No, I believe the point was exactly the opposite: that the new logo feels too immediately familiar, because it's so reminiscent of countless other red-amber-green-blue tech logos from Windows 3.0 on.
At first I thought this was interesting, mainly because of all the design talent that is at Slack already. But then I realized, it was probably just an easier move to get an outside company to do it and make it a lot less political than had it been done in-house at Slack. And well, Pentagram is also huge, to be fair.
A lot of those “logo explorations for the octothorpe” look like swastikas to me, including the final shape. Basic shape I suppose, easy to find in most any circular-comprised-of-geometric-shapes kind of design, but still imagery you’d probably like to avoid associating with your brand.
Still, I love these kinds of process breakdowns. Having been involved in writing a few of my own, I know there’s probably a lot of pretentious nonsense to fill in the blanks (i.e. designers mess around a lot when working) but still it’s a nice read, short as it is.
I was playing around with the logo for my company, which features a configuration of overlapping boxes. A significant percentage of my brainstorming iterations ended up as swastika-esque shapes. Go figure.. Now I'm not a designer at all, just fiddling around, but those versions ended up in a not-to-be-opened folder immediately, because.. of course it shouldn't see the light of day! That's a bad association waiting to happen
But Pentagram didn't let that stop them, did they. Guess that's why they get paid the big bucks
A partner is involved in every Pentagram engagement though. Pentagram is not really like a huge Landor-esque firm, it's basically a series of small design consultancies each led by a partner that are loosely tied together. So anything that Pentagram is gonna do, at least one of the partners has to get behind it.
In some ways I guess that makes it very loosely like a VC fund.

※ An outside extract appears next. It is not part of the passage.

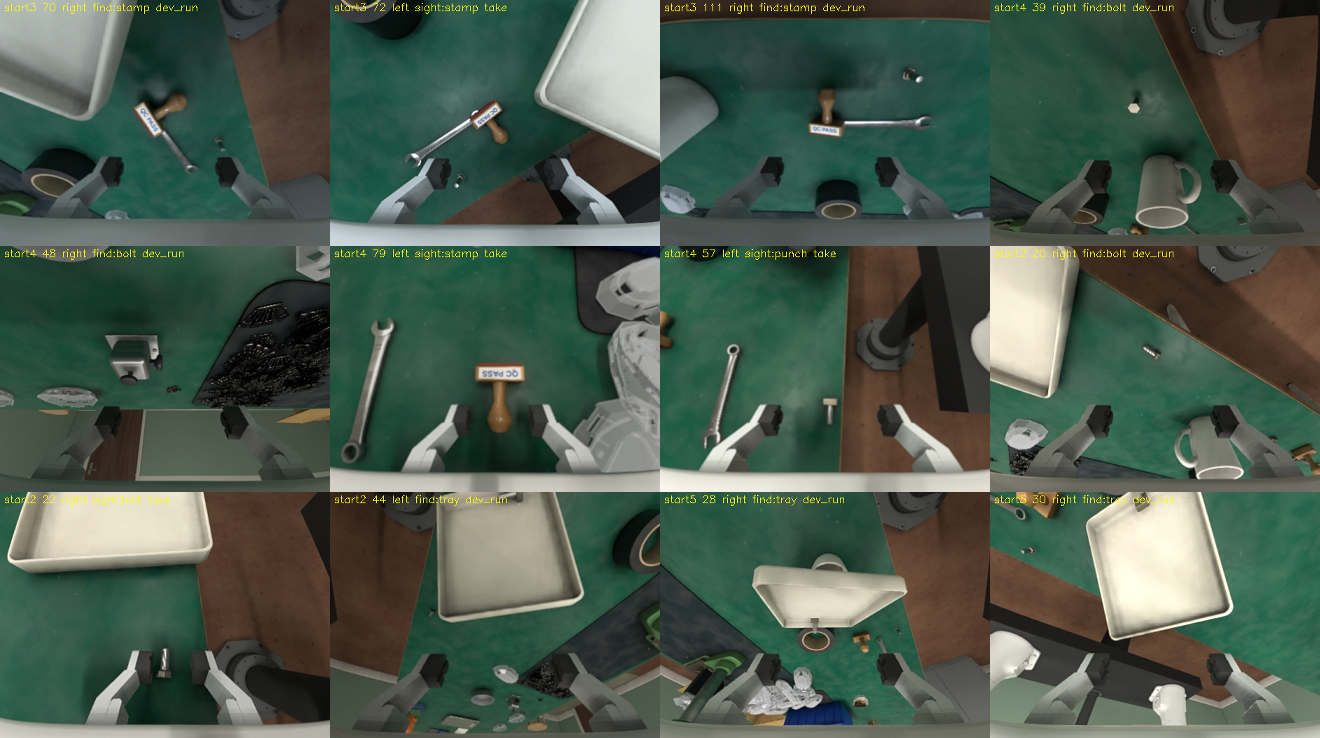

Seconded. In these type of high visibility projects and prestigious consulting companies usually charge in hundreds of thousands and in millions for a single deliverable (narrative document, logo, brand). The whole process might months to a year with several people involved from the agency.
like...seriously? they really thought there was improvement to be made on the Library of Congress logo? Its a book...and its nice and iconic, recognizable. They said the new design gives a brand identity thats more "accessible"...what is not accessible about a book? I get that the library has more than books, but that doesn't really make the old logo any less relevant.
WHY change a logo which has served, embedded and part of the company's soul for over 40 years no less, especially if it was designed by someone like Vignelli.
Timeless design (Swiss typography, Braun industrial design, Muller-Brockmann's grid system, Ando's architecture) - they're timeless because they don't follow trends or try to catch up with current fads - they're built from fundamentals and aesthetic sensibilities that appeal universally.
They look "outdated" because everything else around it is following current trends. You cannot ever say the Coca Cola logo is outdated, nor can you ever say the LOC logo by C&G&H is outdated. If anything else, it is advantageous to be constant and "outdated" (there are exceptions such as Fashion brands).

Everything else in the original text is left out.